In a manifesto, Dignity at work and the AI revolution, the TUC said in March 2023 that it believes an AI-driven technological workplace change can boost productivity and “offers an opportunity to improve working lives”. It also identifies the risks about inequality and discrimination as well as unsafe working conditions.
Calls for laws
As well as the TUC, some trade unions are concerned about how AI is used although the GMB also said that it is not anti-technology. But like the TUC many unions are calling for more legislation to control “the worst cost-cutting impulses of bosses”.
The call for a “statutory framework and industrial relations mechanisms” suggests unions have forgotten the history of such legislation: statutory interference in industrial relations either limits workers’ advances, or rolls them back. So TUC and union calls for legislation around AI to protect workers’ rights need to be carefully framed if they are not to make a bad situation worse.

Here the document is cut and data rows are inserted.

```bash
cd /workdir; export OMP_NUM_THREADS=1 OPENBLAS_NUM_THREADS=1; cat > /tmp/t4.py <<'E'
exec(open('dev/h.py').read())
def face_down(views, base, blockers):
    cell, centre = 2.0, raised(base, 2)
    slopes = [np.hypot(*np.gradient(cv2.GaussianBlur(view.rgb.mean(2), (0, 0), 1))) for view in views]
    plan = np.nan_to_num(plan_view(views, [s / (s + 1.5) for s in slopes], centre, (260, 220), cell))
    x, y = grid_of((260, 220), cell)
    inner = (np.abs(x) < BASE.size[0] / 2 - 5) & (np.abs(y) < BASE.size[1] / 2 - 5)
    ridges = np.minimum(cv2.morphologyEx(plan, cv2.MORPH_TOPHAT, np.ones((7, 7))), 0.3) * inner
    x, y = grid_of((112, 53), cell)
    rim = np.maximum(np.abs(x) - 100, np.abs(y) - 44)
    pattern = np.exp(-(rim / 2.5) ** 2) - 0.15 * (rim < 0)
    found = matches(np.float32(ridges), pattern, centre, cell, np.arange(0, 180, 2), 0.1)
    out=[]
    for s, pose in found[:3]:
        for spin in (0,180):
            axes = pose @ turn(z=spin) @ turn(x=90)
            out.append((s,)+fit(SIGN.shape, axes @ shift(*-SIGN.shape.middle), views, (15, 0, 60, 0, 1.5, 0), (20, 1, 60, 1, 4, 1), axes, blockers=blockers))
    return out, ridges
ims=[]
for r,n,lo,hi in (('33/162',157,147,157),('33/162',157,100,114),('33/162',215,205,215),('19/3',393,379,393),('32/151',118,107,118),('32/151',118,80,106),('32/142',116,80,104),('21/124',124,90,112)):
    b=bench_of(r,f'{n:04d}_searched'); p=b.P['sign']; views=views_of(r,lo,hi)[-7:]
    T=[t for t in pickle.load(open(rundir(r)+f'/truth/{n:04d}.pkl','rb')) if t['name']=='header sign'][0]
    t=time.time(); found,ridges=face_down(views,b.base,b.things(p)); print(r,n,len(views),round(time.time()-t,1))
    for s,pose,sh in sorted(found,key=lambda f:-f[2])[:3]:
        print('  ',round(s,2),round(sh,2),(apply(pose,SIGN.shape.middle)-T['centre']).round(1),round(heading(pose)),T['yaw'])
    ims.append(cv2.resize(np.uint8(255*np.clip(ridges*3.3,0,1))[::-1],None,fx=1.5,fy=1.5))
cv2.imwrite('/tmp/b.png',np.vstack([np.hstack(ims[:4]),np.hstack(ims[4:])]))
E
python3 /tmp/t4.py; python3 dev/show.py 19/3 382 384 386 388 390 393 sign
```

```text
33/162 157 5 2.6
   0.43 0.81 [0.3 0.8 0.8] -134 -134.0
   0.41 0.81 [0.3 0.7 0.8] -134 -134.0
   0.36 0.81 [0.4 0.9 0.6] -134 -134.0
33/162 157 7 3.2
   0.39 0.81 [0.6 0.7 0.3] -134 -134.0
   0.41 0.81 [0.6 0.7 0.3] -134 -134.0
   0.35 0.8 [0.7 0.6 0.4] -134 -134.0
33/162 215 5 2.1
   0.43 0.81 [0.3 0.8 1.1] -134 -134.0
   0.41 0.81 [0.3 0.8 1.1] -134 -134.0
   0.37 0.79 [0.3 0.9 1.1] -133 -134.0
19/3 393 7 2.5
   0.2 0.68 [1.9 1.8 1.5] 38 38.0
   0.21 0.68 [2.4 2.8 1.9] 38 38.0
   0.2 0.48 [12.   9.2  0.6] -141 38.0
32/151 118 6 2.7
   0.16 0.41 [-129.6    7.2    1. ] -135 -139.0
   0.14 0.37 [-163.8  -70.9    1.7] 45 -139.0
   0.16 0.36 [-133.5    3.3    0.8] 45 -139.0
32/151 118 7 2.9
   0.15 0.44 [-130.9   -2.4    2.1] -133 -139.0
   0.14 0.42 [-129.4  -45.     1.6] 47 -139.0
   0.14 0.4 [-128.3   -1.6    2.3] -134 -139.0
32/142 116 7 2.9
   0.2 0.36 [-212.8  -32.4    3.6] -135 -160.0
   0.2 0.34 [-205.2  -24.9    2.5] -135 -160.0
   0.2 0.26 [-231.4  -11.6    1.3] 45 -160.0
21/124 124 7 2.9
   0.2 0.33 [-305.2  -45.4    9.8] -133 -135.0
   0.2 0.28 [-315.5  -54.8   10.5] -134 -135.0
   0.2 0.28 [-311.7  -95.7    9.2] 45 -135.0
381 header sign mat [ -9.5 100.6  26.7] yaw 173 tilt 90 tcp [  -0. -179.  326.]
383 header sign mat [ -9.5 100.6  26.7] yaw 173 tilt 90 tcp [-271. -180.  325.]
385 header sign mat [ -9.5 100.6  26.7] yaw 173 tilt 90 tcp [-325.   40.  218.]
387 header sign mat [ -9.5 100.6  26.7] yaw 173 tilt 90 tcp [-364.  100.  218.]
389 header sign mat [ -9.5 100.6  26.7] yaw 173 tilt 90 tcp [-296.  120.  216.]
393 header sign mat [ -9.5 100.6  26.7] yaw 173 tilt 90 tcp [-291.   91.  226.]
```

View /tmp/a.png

The strongest protection will always be workers’ willingness to organise and fight. And here the best lesson comes from across the Atlantic, with the victory at the end of September of the Writers Guild of America over the Hollywood studios and the TV moguls.
After a 146-day strike, the workers gained not only pay increases but also assurances about the use of AI in the writing of film scripts. It is widely seen as the first industrial battle over AI in the workplace, humans versus machines. The problem, as it has been since the start of the industrial revolution, is that the machines are controlled by capitalists.
As an article in the Los Angeles Times makes clear, the concerns over the use of AI – while laid out in the writers’ claim – were not seen as central. Until, that is, the employers refused to agree to a clause banning the use of AI in the writing of original scripts.
As in everything that workers and their organisations do, a single victory is worth infinitely more than a thousand statements of concern, or motions at a conference. AI may be a new technology, but the truths of class struggle are tried and tested.